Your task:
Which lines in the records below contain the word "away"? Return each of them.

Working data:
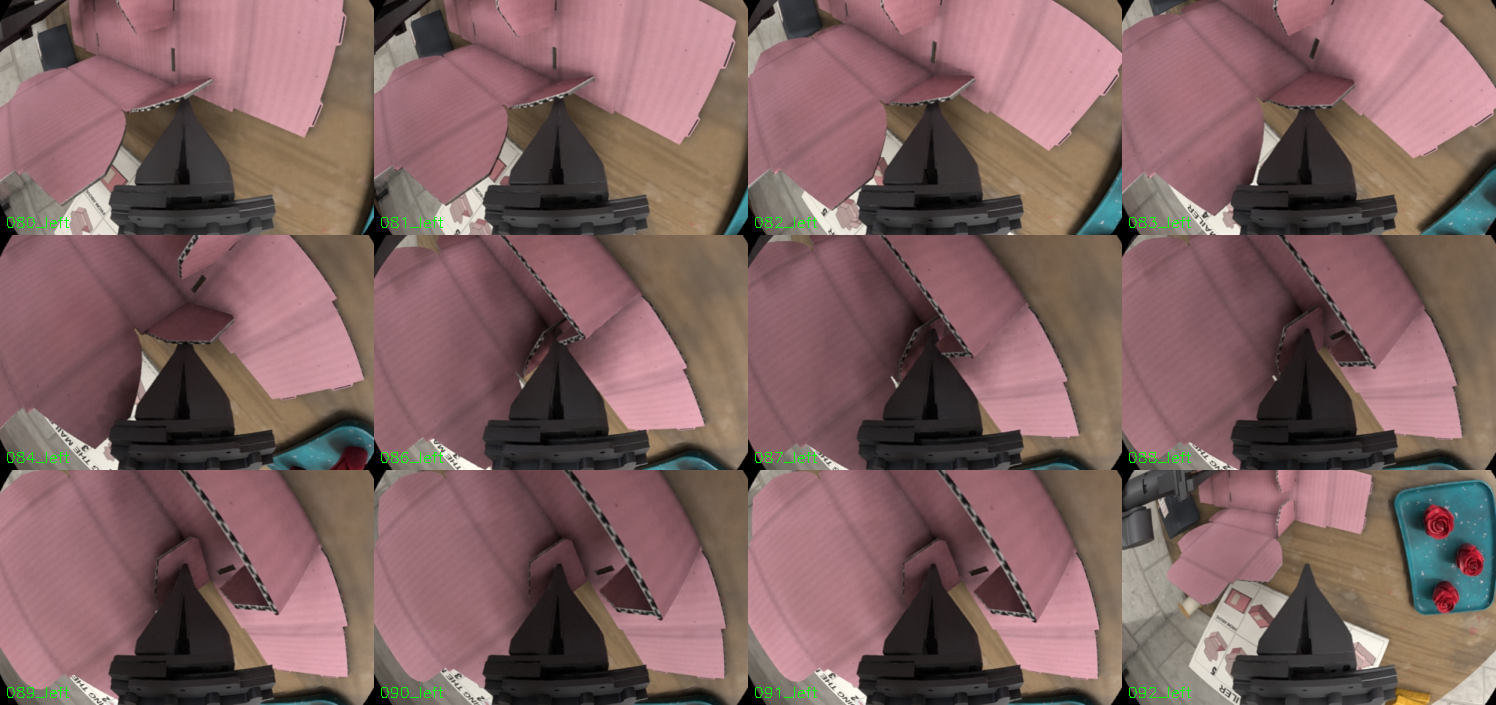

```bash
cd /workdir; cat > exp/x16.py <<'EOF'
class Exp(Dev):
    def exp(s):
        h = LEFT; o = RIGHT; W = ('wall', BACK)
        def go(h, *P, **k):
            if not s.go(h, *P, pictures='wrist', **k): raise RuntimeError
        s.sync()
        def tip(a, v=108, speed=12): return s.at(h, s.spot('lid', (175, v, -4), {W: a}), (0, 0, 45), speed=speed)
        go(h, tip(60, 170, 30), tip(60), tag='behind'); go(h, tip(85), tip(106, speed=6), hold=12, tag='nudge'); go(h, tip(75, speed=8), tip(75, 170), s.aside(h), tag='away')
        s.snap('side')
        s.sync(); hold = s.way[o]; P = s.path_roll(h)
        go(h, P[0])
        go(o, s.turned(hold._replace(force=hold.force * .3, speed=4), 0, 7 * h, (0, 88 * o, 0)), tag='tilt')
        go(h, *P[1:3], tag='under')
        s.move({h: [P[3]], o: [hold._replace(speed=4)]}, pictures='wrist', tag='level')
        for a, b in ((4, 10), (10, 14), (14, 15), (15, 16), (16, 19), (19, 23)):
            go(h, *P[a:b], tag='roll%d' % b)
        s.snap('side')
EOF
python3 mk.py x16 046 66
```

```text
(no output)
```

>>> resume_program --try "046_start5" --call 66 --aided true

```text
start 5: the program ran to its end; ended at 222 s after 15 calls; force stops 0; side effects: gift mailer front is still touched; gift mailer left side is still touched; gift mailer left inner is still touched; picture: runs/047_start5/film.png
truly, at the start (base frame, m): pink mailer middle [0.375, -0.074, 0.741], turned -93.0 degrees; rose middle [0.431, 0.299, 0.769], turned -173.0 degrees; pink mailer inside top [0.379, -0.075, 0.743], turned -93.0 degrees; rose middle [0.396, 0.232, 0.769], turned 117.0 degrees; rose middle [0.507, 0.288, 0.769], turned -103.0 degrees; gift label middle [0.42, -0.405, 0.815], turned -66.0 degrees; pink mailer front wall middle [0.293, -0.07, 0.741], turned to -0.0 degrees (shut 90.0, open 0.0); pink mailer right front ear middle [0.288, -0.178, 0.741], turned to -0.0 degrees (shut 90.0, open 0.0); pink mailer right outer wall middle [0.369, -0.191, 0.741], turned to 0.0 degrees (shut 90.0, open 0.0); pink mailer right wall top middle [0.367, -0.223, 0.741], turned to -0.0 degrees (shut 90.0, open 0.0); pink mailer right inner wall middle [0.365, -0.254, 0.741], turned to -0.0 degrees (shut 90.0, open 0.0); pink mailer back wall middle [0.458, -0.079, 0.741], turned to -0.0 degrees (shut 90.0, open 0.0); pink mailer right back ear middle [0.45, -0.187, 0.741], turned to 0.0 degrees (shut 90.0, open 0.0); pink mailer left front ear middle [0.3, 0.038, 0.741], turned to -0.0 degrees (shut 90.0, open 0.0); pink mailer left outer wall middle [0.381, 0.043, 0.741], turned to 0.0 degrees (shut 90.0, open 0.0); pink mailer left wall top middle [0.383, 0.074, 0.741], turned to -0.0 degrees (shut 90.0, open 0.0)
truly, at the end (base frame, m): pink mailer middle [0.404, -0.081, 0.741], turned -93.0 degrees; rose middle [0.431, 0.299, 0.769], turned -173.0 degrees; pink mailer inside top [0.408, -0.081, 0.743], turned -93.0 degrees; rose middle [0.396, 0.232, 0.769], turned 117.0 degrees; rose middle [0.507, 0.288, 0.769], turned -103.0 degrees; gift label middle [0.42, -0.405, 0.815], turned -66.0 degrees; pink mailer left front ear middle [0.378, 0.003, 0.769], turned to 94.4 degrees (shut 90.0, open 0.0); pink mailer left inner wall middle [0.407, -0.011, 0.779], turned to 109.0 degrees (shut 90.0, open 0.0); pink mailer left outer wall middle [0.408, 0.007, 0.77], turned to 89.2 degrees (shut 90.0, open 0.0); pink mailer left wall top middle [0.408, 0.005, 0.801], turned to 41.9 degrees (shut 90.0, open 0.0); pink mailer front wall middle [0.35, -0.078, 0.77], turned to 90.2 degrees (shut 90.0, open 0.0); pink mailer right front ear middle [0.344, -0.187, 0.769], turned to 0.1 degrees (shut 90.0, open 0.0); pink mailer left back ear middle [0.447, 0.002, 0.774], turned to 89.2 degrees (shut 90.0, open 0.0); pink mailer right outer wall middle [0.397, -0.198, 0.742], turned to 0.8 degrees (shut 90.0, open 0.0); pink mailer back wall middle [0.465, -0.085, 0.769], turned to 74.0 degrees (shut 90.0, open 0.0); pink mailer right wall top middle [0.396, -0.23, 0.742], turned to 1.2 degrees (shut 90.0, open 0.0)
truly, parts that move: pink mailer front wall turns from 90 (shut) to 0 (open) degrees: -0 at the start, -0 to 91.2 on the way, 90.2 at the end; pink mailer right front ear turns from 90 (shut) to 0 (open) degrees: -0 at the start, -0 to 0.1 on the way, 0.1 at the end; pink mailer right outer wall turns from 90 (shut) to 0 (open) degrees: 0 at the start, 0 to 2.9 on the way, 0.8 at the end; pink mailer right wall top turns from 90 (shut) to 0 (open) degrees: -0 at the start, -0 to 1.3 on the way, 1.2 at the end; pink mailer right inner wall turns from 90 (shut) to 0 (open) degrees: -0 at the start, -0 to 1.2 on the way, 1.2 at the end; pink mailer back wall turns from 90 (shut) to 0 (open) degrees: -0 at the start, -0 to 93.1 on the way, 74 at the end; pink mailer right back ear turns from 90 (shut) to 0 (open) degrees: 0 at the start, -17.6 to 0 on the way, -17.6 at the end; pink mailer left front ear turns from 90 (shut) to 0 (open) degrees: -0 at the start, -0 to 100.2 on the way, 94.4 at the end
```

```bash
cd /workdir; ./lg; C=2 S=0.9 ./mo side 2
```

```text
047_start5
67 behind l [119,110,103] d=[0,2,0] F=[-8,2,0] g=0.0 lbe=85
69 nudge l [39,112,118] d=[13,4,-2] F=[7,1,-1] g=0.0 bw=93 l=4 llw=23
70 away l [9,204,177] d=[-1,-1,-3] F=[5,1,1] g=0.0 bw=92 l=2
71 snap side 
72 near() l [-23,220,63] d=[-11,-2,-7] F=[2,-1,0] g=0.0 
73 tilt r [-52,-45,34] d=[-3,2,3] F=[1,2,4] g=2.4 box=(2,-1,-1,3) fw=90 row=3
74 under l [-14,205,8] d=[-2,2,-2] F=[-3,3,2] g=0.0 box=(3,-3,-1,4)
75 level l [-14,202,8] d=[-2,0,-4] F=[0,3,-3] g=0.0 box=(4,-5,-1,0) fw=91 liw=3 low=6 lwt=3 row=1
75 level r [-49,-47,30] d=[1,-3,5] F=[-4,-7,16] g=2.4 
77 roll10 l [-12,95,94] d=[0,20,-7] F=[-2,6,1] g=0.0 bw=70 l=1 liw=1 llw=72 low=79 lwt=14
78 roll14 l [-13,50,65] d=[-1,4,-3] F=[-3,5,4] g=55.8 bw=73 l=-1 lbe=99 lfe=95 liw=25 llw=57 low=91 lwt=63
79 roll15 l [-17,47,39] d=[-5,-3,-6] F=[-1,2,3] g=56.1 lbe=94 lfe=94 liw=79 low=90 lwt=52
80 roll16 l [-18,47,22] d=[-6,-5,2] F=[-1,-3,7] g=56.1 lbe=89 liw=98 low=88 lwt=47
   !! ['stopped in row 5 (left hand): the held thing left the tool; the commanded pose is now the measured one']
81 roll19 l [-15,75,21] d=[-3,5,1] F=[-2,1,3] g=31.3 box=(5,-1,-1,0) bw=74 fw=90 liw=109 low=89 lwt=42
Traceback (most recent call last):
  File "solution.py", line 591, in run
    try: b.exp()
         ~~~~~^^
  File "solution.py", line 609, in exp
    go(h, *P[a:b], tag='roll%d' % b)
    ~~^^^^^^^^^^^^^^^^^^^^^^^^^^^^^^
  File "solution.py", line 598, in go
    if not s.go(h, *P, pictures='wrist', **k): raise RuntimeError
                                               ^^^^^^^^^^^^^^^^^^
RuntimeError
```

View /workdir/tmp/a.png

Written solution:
        go(h, tip(60, 170, 30), tip(60), tag='behind'); go(h, tip(85), tip(106, speed=6), hold=12, tag='nudge'); go(h, tip(75, speed=8), tip(75, 170), s.aside(h), tag='away')
70 away l [9,204,177] d=[-1,-1,-3] F=[5,1,1] g=0.0 bw=92 l=2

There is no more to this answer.